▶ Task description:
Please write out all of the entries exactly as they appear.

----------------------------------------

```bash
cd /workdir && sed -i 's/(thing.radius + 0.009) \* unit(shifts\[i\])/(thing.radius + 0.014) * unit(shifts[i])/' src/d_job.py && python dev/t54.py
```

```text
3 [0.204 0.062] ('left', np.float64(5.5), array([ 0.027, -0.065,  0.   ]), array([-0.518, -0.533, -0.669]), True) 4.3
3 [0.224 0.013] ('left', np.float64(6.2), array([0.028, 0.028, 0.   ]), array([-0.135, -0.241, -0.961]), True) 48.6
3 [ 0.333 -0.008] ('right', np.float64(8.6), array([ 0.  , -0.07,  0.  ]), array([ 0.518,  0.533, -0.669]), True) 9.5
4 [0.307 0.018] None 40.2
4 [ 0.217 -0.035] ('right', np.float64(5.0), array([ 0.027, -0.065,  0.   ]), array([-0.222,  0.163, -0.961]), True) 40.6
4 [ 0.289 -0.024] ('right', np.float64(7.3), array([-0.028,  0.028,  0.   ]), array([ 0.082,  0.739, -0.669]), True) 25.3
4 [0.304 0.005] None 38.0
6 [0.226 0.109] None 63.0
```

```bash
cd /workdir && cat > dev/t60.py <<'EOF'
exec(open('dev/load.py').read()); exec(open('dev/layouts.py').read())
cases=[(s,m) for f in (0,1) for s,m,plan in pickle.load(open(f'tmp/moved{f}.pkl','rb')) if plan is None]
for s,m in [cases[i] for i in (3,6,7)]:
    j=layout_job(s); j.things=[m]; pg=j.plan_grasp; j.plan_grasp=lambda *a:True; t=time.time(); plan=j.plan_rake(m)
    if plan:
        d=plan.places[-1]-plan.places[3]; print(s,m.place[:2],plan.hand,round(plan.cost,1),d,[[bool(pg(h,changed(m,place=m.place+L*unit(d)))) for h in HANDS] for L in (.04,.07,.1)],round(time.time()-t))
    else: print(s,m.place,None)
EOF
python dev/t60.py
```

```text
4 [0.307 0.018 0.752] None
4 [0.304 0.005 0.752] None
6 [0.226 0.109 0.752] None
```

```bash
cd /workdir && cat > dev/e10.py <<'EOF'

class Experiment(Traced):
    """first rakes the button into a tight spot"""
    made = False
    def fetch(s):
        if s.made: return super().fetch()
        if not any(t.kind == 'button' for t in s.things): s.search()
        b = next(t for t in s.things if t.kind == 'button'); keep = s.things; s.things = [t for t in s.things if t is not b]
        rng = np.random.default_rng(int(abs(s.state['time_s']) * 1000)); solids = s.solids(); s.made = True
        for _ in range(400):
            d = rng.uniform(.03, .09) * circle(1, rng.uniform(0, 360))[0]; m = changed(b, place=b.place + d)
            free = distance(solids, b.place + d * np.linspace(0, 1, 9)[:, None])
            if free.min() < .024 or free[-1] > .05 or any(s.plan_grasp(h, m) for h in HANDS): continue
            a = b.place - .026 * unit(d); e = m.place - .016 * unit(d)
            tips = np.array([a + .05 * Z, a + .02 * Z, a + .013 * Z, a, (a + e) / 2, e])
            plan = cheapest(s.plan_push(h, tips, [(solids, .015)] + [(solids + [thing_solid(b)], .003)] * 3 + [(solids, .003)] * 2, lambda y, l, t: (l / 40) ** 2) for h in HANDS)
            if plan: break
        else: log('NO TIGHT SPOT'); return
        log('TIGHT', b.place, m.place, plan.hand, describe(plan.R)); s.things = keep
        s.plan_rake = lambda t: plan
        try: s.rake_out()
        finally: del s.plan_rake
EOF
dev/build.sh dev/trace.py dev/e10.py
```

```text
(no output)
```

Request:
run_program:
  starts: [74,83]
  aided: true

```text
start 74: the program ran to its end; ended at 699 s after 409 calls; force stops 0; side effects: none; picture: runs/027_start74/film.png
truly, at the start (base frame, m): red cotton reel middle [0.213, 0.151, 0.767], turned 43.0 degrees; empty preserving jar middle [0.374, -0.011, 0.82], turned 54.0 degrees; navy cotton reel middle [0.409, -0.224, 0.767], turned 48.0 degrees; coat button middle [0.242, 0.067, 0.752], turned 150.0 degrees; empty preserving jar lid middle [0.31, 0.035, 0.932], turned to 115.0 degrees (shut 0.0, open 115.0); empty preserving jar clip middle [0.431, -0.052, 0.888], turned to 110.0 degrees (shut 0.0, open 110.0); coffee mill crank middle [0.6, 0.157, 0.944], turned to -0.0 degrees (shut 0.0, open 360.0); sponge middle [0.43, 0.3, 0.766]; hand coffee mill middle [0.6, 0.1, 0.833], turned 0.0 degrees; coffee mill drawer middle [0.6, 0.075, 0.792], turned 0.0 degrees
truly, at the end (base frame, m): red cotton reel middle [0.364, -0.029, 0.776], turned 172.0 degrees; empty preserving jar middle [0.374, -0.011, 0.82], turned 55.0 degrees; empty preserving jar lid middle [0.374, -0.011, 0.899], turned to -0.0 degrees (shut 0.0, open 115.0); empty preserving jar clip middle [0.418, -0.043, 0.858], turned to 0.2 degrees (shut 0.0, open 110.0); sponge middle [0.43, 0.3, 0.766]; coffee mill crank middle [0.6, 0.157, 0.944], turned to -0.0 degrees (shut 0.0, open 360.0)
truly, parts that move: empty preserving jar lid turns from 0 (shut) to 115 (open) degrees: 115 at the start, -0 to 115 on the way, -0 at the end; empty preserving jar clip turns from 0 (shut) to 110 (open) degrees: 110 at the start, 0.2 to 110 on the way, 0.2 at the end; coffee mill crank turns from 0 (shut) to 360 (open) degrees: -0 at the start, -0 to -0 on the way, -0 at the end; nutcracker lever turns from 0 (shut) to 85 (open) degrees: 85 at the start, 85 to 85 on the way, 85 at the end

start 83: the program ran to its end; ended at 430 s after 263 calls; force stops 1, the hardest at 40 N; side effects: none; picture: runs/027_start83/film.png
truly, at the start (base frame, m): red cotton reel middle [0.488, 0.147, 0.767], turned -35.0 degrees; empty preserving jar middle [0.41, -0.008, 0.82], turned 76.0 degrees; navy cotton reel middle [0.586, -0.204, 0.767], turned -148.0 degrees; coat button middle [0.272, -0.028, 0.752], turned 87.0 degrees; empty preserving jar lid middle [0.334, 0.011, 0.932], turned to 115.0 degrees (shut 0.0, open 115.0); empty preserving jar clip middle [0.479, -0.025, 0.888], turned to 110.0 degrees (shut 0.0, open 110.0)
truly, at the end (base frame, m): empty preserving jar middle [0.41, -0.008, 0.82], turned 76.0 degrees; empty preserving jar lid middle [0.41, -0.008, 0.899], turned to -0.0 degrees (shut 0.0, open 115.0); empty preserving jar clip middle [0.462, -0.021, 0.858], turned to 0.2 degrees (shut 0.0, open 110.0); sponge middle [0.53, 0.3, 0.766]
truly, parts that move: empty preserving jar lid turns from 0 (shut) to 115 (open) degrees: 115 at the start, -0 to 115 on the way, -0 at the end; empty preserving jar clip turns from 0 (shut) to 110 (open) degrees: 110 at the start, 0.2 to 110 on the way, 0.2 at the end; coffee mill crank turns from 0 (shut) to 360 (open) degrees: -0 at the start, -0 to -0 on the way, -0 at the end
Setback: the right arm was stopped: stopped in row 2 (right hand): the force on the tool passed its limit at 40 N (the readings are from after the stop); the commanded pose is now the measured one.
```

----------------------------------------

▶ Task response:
```bash
cd /workdir && sed -i 's/(thing.radius + 0.009) \* unit(shifts\[i\])/(thing.radius + 0.014) * unit(shifts[i])/' src/d_job.py && python dev/t54.py
```

```text
3 [0.204 0.062] ('left', np.float64(5.5), array([ 0.027, -0.065,  0.   ]), array([-0.518, -0.533, -0.669]), True) 4.3
3 [0.224 0.013] ('left', np.float64(6.2), array([0.028, 0.028, 0.   ]), array([-0.135, -0.241, -0.961]), True) 48.6
3 [ 0.333 -0.008] ('right', np.float64(8.6), array([ 0.  , -0.07,  0.  ]), array([ 0.518,  0.533, -0.669]), True) 9.5
4 [0.307 0.018] None 40.2
4 [ 0.217 -0.035] ('right', np.float64(5.0), array([ 0.027, -0.065,  0.   ]), array([-0.222,  0.163, -0.961]), True) 40.6
4 [ 0.289 -0.024] ('right', np.float64(7.3), array([-0.028,  0.028,  0.   ]), array([ 0.082,  0.739, -0.669]), True) 25.3
4 [0.304 0.005] None 38.0
6 [0.226 0.109] None 63.0
```

```bash
cd /workdir && cat > dev/t60.py <<'EOF'
exec(open('dev/load.py').read()); exec(open('dev/layouts.py').read())
cases=[(s,m) for f in (0,1) for s,m,plan in pickle.load(open(f'tmp/moved{f}.pkl','rb')) if plan is None]
for s,m in [cases[i] for i in (3,6,7)]:
    j=layout_job(s); j.things=[m]; pg=j.plan_grasp; j.plan_grasp=lambda *a:True; t=time.time(); plan=j.plan_rake(m)
    if plan:
        d=plan.places[-1]-plan.places[3]; print(s,m.place[:2],plan.hand,round(plan.cost,1),d,[[bool(pg(h,changed(m,place=m.place+L*unit(d)))) for h in HANDS] for L in (.04,.07,.1)],round(time.time()-t))
    else: print(s,m.place,None)
EOF
python dev/t60.py
```

```text
4 [0.307 0.018 0.752] None
4 [0.304 0.005 0.752] None
6 [0.226 0.109 0.752] None
```

```bash
cd /workdir && cat > dev/e10.py <<'EOF'

class Experiment(Traced):
    """first rakes the button into a tight spot"""
    made = False
    def fetch(s):
        if s.made: return super().fetch()
        if not any(t.kind == 'button' for t in s.things): s.search()
        b = next(t for t in s.things if t.kind == 'button'); keep = s.things; s.things = [t for t in s.things if t is not b]
        rng = np.random.default_rng(int(abs(s.state['time_s']) * 1000)); solids = s.solids(); s.made = True
        for _ in range(400):
            d = rng.uniform(.03, .09) * circle(1, rng.uniform(0, 360))[0]; m = changed(b, place=b.place + d)
            free = distance(solids, b.place + d * np.linspace(0, 1, 9)[:, None])
            if free.min() < .024 or free[-1] > .05 or any(s.plan_grasp(h, m) for h in HANDS): continue
            a = b.place - .026 * unit(d); e = m.place - .016 * unit(d)
            tips = np.array([a + .05 * Z, a + .02 * Z, a + .013 * Z, a, (a + e) / 2, e])
            plan = cheapest(s.plan_push(h, tips, [(solids, .015)] + [(solids + [thing_solid(b)], .003)] * 3 + [(solids, .003)] * 2, lambda y, l, t: (l / 40) ** 2) for h in HANDS)
            if plan: break
        else: log('NO TIGHT SPOT'); return
        log('TIGHT', b.place, m.place, plan.hand, describe(plan.R)); s.things = keep
        s.plan_rake = lambda t: plan
        try: s.rake_out()
        finally: del s.plan_rake
EOF
dev/build.sh dev/trace.py dev/e10.py
```

```text
(no output)
```

Request:
run_program:
  starts: [74,83]
  aided: true

```text
start 74: the program ran to its end; ended at 699 s after 409 calls; force stops 0; side effects: none; picture: runs/027_start74/film.png
truly, at the start (base frame, m): red cotton reel middle [0.213, 0.151, 0.767], turned 43.0 degrees; empty preserving jar middle [0.374, -0.011, 0.82], turned 54.0 degrees; navy cotton reel middle [0.409, -0.224, 0.767], turned 48.0 degrees; coat button middle [0.242, 0.067, 0.752], turned 150.0 degrees; empty preserving jar lid middle [0.31, 0.035, 0.932], turned to 115.0 degrees (shut 0.0, open 115.0); empty preserving jar clip middle [0.431, -0.052, 0.888], turned to 110.0 degrees (shut 0.0, open 110.0); coffee mill crank middle [0.6, 0.157, 0.944], turned to -0.0 degrees (shut 0.0, open 360.0); sponge middle [0.43, 0.3, 0.766]; hand coffee mill middle [0.6, 0.1, 0.833], turned 0.0 degrees; coffee mill drawer middle [0.6, 0.075, 0.792], turned 0.0 degrees
truly, at the end (base frame, m): red cotton reel middle [0.364, -0.029, 0.776], turned 172.0 degrees; empty preserving jar middle [0.374, -0.011, 0.82], turned 55.0 degrees; empty preserving jar lid middle [0.374, -0.011, 0.899], turned to -0.0 degrees (shut 0.0, open 115.0); empty preserving jar clip middle [0.418, -0.043, 0.858], turned to 0.2 degrees (shut 0.0, open 110.0); sponge middle [0.43, 0.3, 0.766]; coffee mill crank middle [0.6, 0.157, 0.944], turned to -0.0 degrees (shut 0.0, open 360.0)
truly, parts that move: empty preserving jar lid turns from 0 (shut) to 115 (open) degrees: 115 at the start, -0 to 115 on the way, -0 at the end; empty preserving jar clip turns from 0 (shut) to 110 (open) degrees: 110 at the start, 0.2 to 110 on the way, 0.2 at the end; coffee mill crank turns from 0 (shut) to 360 (open) degrees: -0 at the start, -0 to -0 on the way, -0 at the end; nutcracker lever turns from 0 (shut) to 85 (open) degrees: 85 at the start, 85 to 85 on the way, 85 at the end

start 83: the program ran to its end; ended at 430 s after 263 calls; force stops 1, the hardest at 40 N; side effects: none; picture: runs/027_start83/film.png
truly, at the start (base frame, m): red cotton reel middle [0.488, 0.147, 0.767], turned -35.0 degrees; empty preserving jar middle [0.41, -0.008, 0.82], turned 76.0 degrees; navy cotton reel middle [0.586, -0.204, 0.767], turned -148.0 degrees; coat button middle [0.272, -0.028, 0.752], turned 87.0 degrees; empty preserving jar lid middle [0.334, 0.011, 0.932], turned to 115.0 degrees (shut 0.0, open 115.0); empty preserving jar clip middle [0.479, -0.025, 0.888], turned to 110.0 degrees (shut 0.0, open 110.0)
truly, at the end (base frame, m): empty preserving jar middle [0.41, -0.008, 0.82], turned 76.0 degrees; empty preserving jar lid middle [0.41, -0.008, 0.899], turned to -0.0 degrees (shut 0.0, open 115.0); empty preserving jar clip middle [0.462, -0.021, 0.858], turned to 0.2 degrees (shut 0.0, open 110.0); sponge middle [0.53, 0.3, 0.766]
truly, parts that move: empty preserving jar lid turns from 0 (shut) to 115 (open) degrees: 115 at the start, -0 to 115 on the way, -0 at the end; empty preserving jar clip turns from 0 (shut) to 110 (open) degrees: 110 at the start, 0.2 to 110 on the way, 0.2 at the end; coffee mill crank turns from 0 (shut) to 360 (open) degrees: -0 at the start, -0 to -0 on the way, -0 at the end
Setback: the right arm was stopped: stopped in row 2 (right hand): the force on the tool passed its limit at 40 N (the readings are from after the stop); the commanded pose is now the measured one.
```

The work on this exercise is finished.